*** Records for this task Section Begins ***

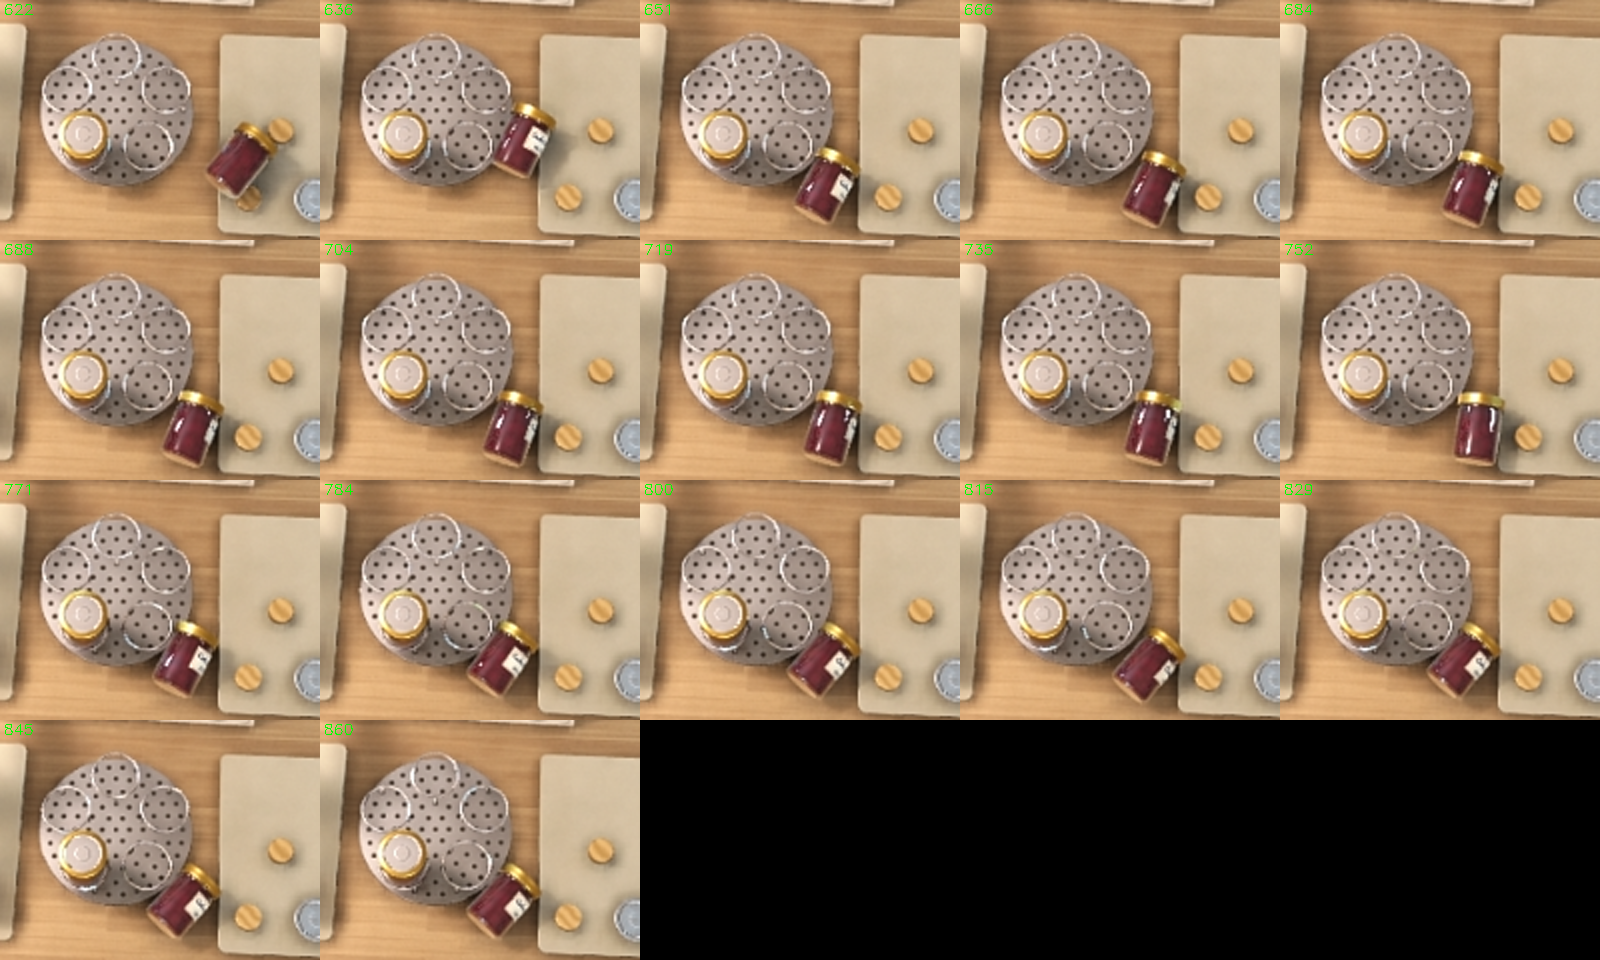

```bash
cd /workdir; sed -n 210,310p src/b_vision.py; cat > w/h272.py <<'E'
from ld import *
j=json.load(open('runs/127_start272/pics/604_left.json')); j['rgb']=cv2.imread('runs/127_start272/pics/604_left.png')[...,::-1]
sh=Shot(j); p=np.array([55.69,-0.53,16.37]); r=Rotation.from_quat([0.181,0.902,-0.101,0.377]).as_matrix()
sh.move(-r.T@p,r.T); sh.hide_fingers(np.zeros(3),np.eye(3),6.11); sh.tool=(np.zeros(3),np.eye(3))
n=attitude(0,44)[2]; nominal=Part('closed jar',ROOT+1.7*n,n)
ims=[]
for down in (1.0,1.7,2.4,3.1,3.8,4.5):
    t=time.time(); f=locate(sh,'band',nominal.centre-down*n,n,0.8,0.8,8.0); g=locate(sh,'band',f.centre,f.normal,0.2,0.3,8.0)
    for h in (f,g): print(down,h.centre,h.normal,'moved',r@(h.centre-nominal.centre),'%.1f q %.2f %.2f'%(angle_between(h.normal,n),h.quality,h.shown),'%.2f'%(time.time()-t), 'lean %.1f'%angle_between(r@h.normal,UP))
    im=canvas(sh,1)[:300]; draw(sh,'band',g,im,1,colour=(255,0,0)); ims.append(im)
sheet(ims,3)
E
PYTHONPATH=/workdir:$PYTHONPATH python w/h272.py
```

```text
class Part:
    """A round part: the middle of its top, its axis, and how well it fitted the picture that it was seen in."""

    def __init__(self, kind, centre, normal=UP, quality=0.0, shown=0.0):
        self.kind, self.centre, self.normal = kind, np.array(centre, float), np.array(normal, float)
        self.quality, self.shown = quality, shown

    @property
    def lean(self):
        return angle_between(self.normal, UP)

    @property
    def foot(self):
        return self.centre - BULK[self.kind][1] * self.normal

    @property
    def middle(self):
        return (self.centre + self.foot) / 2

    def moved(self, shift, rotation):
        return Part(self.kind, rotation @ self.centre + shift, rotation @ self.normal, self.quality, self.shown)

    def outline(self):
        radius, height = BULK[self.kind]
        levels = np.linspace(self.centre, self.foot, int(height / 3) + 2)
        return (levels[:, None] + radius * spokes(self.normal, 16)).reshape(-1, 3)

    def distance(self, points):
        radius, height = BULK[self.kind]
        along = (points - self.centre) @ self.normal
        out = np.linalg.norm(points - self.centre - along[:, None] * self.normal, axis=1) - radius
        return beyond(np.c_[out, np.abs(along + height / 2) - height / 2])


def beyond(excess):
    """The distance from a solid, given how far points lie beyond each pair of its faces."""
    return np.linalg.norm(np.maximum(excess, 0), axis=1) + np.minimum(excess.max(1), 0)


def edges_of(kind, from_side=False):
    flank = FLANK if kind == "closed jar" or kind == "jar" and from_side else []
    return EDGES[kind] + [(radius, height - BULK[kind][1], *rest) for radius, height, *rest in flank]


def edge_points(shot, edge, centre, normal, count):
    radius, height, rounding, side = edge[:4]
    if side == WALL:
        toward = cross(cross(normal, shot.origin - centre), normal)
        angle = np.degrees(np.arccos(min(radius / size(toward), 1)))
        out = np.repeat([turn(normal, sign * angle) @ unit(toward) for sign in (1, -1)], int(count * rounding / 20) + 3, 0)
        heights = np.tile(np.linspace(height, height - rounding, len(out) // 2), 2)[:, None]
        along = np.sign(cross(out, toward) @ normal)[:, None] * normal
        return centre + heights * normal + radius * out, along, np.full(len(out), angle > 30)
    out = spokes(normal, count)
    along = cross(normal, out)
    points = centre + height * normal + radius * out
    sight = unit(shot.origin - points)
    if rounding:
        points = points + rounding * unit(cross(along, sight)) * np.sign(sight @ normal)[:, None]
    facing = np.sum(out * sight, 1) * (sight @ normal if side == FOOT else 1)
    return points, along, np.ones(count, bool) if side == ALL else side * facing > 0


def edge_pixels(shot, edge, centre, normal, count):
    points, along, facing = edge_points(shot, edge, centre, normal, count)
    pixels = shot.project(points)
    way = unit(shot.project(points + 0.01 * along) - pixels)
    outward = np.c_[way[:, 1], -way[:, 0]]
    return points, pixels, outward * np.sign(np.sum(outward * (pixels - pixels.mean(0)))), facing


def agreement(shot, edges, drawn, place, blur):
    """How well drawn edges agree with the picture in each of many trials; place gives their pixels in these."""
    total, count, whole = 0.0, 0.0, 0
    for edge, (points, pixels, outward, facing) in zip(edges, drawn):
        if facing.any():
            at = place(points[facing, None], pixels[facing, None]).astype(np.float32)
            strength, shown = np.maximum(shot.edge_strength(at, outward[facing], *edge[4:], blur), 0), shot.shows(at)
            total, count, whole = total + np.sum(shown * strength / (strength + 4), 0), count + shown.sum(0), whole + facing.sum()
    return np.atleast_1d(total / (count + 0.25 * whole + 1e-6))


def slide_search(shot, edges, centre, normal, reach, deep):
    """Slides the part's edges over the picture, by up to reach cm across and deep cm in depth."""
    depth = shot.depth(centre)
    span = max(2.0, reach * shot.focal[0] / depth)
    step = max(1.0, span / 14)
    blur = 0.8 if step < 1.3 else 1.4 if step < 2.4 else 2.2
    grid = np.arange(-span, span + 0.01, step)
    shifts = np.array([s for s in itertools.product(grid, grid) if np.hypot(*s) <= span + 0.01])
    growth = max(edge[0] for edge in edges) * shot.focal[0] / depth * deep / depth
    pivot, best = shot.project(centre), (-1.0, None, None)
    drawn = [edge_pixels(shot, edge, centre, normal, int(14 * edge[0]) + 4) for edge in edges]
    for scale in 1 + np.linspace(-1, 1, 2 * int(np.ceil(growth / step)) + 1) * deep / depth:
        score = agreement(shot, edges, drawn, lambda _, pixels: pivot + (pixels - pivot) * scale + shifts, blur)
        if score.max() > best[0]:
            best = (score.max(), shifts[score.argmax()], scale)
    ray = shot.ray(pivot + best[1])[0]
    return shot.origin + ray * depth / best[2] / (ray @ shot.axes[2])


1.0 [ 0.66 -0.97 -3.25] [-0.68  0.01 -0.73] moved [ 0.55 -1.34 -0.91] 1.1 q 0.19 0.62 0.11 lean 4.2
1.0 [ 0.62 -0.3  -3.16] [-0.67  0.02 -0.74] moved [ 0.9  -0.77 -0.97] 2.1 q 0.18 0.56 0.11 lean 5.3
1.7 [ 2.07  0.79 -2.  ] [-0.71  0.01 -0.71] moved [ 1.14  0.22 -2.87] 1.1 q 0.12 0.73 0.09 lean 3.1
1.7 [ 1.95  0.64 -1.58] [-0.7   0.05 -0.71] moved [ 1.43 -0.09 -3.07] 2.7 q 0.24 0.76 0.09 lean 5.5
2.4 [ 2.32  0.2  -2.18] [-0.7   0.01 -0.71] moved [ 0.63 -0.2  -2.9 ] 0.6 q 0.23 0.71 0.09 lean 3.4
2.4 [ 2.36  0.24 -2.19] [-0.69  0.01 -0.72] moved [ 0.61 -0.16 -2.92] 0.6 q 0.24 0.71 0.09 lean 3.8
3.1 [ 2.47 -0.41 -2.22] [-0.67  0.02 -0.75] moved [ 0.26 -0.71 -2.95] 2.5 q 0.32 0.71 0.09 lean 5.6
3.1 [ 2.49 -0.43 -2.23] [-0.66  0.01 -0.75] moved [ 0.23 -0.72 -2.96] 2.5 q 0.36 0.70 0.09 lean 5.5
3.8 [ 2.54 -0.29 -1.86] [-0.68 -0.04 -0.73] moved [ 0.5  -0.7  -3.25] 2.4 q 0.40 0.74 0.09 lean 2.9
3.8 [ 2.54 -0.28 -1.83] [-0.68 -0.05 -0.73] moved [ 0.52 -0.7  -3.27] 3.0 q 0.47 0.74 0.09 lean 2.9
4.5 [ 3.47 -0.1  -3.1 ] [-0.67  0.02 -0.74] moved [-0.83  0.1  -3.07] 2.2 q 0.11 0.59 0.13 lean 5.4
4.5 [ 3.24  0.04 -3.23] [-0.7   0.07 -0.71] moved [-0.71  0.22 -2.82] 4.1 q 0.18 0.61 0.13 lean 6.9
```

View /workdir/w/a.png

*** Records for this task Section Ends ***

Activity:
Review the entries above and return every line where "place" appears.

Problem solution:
def agreement(shot, edges, drawn, place, blur):
    """How well drawn edges agree with the picture in each of many trials; place gives their pixels in these."""
            at = place(points[facing, None], pixels[facing, None]).astype(np.float32)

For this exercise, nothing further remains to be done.